Input: prices = [7,1,5,3,6,4]
Output: 5
Explanation: Buy on day 2 (price = 1) and sell on day 5 (price = 6), profit = 6-1 = 5.
Note that buying on day 2 and selling on day 1 is not allowed because you must buy before you sell.

Example 2:

Input: prices = [7,6,4,3,1]
Output: 0
Explanation: In this case, no transactions are done and the max profit = 0.

Constraints:

• 1 <= prices.length <= 105
• 0 <= prices[i] <= 104

Solution

1. Problem Deconstruction

Technical Restatement
Given an array prices where prices[i] represents a stock price on day i, compute the maximum profit achievable by buying on day i and selling on day j where j > i. If no profit is possible, return 0.

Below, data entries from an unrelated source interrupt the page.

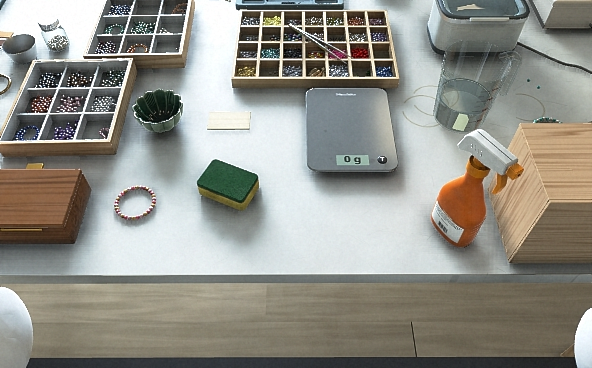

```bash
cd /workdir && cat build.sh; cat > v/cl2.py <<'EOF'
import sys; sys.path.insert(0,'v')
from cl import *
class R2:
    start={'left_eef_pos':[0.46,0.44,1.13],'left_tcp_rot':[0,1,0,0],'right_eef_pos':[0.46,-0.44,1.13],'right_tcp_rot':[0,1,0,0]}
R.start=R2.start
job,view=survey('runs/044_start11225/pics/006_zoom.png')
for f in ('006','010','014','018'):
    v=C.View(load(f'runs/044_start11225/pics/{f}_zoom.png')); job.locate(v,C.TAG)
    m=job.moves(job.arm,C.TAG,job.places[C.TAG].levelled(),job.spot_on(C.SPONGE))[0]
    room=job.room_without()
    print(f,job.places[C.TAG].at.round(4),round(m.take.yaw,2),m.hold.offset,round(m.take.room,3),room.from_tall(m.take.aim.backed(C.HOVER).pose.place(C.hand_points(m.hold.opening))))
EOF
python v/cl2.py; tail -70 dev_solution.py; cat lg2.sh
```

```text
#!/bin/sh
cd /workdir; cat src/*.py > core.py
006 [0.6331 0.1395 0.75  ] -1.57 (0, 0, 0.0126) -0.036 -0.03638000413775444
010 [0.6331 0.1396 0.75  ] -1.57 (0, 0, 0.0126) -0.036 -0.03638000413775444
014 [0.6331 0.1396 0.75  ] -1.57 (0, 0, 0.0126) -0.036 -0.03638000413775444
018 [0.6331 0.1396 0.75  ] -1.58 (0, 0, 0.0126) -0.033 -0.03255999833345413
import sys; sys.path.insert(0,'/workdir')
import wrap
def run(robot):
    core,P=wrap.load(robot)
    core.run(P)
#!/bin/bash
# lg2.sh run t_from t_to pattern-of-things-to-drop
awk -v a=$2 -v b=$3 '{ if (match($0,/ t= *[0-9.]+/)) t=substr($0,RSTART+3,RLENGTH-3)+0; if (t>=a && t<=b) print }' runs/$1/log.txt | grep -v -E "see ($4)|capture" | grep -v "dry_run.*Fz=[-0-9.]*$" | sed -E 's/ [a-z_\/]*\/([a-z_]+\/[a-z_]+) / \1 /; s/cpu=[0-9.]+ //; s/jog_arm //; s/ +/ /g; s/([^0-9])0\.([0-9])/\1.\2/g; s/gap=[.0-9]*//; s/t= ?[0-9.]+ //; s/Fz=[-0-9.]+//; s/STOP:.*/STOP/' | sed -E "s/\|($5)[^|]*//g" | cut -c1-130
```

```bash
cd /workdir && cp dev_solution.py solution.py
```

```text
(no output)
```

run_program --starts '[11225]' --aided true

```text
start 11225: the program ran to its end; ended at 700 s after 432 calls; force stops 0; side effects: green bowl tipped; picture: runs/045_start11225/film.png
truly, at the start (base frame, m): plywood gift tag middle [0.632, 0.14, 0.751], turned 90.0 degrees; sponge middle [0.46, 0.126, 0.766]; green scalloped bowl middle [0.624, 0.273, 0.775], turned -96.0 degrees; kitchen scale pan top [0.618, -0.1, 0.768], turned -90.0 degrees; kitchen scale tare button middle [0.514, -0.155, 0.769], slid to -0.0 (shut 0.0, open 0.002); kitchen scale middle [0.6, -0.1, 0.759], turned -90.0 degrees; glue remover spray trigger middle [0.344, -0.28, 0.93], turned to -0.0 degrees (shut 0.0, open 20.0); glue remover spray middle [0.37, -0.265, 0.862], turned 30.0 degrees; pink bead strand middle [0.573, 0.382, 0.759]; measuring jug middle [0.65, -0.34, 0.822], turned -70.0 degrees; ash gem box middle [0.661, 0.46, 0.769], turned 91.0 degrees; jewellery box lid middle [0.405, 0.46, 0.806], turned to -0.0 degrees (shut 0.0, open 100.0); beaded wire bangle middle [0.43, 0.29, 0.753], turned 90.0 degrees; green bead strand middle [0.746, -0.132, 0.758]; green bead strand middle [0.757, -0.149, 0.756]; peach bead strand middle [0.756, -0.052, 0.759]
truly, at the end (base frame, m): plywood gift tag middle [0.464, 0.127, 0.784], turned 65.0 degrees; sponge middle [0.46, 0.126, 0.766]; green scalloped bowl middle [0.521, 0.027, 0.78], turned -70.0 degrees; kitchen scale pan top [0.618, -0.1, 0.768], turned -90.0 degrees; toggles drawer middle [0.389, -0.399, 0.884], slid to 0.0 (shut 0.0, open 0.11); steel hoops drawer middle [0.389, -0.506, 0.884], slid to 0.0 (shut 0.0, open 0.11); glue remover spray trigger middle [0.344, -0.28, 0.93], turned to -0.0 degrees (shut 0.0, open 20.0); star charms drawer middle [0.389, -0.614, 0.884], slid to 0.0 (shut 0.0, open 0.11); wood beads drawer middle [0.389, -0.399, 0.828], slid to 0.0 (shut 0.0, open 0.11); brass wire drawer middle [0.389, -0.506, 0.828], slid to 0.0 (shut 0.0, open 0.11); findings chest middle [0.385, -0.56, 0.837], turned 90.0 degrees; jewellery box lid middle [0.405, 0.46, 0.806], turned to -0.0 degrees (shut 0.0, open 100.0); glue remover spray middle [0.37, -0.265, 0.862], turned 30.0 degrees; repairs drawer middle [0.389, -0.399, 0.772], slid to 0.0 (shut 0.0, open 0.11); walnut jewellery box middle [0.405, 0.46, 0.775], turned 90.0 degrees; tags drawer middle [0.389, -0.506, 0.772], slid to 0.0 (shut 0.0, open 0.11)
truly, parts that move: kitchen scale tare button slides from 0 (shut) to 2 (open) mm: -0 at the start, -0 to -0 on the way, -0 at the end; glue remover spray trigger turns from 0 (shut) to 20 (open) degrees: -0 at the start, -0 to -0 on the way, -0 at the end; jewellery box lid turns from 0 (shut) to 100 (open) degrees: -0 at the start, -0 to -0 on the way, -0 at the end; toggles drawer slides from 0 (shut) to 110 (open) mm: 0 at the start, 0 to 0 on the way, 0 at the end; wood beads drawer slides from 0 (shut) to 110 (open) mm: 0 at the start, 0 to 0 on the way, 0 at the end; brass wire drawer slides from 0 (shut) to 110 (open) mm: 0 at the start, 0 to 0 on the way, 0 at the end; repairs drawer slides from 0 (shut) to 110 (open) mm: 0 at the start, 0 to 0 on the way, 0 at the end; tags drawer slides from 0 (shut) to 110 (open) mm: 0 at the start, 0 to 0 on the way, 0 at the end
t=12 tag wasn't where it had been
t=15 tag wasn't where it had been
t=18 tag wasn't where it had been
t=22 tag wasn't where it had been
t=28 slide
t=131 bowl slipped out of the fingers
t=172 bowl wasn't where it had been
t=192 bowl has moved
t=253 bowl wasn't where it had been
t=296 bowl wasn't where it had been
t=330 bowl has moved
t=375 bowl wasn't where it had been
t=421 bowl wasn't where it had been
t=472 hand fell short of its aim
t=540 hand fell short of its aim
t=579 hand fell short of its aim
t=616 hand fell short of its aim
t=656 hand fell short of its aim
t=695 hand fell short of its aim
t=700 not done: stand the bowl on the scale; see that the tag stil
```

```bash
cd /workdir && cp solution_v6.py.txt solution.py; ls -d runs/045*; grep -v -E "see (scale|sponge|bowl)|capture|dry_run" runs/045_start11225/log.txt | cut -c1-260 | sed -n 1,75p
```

Beginner-Friendly Explanation
Imagine tracking stock prices over several days. Your goal is to buy low and sell high, but you must buy before selling. Determine the best pair of days to maximize your profit. If prices only decrease, you make no transaction and profit $0.

Mathematical Formulation
Let P be the array of prices. Find:

$$\max \left( P[j] - P[i] \right) \quad \text{where} \quad 0 \leq i < j < n$$

Subject to:

$$P[j] - P[i] > 0 \quad \text{(else return 0)}$$

Constraint Analysis

1. Array Length (1 ≤ n ≤ 1e5):
   • Eliminates O(n²) brute-force approaches. Requires O(n) or O(n log n) solutions.
2. Price Values (0 ≤ P[i] ≤ 1e4):
   • Zero prices require no special handling beyond standard arithmetic.
   • Implicit edge case: All prices zero → profit $0.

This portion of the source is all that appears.